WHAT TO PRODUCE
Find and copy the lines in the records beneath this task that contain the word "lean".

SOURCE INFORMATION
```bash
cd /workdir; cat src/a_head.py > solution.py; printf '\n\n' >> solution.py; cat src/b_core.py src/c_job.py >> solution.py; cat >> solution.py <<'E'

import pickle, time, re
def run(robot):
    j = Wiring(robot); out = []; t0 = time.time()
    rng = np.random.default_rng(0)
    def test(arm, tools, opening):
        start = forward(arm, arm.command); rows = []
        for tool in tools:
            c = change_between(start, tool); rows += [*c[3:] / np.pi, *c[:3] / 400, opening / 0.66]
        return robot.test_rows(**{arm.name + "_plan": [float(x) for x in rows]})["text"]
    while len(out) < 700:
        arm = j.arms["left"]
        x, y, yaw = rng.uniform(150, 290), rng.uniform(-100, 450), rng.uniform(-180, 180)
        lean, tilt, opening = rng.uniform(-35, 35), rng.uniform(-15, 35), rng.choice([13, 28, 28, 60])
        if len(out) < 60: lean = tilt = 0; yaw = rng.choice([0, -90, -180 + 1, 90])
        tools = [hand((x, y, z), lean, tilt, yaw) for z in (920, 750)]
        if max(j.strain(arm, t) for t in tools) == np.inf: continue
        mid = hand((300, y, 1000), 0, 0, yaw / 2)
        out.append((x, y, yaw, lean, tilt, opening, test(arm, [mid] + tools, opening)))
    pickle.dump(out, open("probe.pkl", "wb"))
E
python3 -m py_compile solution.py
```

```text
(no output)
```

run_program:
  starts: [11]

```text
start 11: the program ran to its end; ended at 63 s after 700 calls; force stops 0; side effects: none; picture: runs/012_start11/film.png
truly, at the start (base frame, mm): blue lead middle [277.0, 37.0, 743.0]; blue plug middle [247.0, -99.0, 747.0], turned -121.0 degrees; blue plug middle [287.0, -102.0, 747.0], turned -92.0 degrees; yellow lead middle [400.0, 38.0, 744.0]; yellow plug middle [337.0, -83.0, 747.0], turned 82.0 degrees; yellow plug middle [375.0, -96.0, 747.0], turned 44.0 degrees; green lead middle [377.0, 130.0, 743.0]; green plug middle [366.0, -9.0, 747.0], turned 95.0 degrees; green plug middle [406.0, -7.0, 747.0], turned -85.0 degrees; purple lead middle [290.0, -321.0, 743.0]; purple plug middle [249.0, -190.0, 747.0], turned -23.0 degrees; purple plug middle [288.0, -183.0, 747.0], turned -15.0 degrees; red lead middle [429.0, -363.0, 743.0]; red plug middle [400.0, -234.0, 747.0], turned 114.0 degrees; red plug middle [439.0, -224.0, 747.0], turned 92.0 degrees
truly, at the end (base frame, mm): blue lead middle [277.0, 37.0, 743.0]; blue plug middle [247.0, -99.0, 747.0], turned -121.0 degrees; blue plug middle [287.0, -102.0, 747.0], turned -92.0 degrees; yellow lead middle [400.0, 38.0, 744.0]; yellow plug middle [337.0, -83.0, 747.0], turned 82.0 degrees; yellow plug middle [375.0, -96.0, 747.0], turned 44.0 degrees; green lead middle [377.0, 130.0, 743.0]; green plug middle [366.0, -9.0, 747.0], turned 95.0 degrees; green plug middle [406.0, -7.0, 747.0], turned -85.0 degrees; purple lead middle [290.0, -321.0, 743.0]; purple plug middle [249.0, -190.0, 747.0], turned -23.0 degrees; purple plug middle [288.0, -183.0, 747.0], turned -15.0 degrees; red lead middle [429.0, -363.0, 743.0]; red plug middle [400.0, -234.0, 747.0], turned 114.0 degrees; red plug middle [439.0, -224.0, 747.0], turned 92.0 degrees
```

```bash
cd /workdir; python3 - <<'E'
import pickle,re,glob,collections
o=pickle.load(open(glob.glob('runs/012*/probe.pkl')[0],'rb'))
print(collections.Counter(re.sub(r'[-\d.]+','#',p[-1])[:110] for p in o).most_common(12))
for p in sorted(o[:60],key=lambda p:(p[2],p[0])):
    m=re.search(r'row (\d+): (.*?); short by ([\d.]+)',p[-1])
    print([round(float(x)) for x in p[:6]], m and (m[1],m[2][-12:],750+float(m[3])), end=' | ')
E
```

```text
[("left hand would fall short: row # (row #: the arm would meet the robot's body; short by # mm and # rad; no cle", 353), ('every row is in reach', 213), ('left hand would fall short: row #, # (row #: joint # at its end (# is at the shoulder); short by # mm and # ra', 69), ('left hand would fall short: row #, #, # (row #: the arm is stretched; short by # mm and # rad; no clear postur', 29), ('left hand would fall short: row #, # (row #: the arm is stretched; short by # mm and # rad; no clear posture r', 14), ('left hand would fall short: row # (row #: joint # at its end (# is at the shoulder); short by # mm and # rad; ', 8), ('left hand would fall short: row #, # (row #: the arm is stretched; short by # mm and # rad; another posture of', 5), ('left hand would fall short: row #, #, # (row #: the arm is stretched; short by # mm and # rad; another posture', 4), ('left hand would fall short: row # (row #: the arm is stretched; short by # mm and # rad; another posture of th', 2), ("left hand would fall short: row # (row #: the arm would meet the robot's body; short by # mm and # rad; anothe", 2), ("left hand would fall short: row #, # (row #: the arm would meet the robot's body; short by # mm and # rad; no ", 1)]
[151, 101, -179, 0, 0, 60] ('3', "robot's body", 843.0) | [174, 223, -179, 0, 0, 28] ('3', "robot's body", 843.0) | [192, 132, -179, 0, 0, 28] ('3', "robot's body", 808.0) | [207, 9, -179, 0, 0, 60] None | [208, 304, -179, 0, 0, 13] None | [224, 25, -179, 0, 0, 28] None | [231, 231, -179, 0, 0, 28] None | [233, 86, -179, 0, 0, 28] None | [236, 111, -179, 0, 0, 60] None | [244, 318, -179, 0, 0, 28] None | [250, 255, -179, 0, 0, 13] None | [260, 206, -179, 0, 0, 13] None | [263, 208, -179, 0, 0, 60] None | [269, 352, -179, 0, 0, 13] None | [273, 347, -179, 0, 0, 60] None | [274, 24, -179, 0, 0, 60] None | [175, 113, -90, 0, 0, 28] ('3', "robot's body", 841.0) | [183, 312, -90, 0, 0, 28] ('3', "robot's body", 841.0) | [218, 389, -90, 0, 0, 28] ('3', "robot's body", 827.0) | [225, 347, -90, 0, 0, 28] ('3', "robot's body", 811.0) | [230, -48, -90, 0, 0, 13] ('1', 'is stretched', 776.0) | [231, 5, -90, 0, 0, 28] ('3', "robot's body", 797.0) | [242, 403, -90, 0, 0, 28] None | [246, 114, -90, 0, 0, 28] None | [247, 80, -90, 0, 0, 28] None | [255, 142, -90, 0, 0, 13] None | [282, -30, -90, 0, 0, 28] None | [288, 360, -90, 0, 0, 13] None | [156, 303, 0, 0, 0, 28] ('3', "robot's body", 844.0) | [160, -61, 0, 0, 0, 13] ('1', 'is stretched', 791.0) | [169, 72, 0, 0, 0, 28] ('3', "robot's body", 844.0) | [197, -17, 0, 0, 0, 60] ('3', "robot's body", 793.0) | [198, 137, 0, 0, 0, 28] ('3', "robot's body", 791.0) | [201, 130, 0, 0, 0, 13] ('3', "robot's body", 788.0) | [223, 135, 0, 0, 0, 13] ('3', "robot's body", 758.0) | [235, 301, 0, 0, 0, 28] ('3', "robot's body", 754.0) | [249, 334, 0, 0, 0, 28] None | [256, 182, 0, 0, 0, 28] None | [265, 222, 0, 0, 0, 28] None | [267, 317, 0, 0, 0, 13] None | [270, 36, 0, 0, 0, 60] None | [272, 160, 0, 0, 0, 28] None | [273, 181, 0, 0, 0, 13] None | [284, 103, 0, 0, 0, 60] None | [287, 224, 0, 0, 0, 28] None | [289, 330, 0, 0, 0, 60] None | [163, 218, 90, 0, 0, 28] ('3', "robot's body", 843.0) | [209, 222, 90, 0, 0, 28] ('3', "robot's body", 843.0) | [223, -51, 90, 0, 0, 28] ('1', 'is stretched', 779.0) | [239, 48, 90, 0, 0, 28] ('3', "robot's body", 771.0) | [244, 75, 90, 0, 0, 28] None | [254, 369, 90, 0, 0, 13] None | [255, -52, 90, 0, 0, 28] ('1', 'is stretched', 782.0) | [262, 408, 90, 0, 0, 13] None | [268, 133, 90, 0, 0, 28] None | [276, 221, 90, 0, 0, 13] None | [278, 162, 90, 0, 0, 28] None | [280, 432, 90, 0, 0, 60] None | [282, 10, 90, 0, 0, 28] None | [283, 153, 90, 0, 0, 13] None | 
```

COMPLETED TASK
        lean, tilt, opening = rng.uniform(-35, 35), rng.uniform(-15, 35), rng.choice([13, 28, 28, 60])
        if len(out) < 60: lean = tilt = 0; yaw = rng.choice([0, -90, -180 + 1, 90])
        tools = [hand((x, y, z), lean, tilt, yaw) for z in (920, 750)]
        out.append((x, y, yaw, lean, tilt, opening, test(arm, [mid] + tools, opening)))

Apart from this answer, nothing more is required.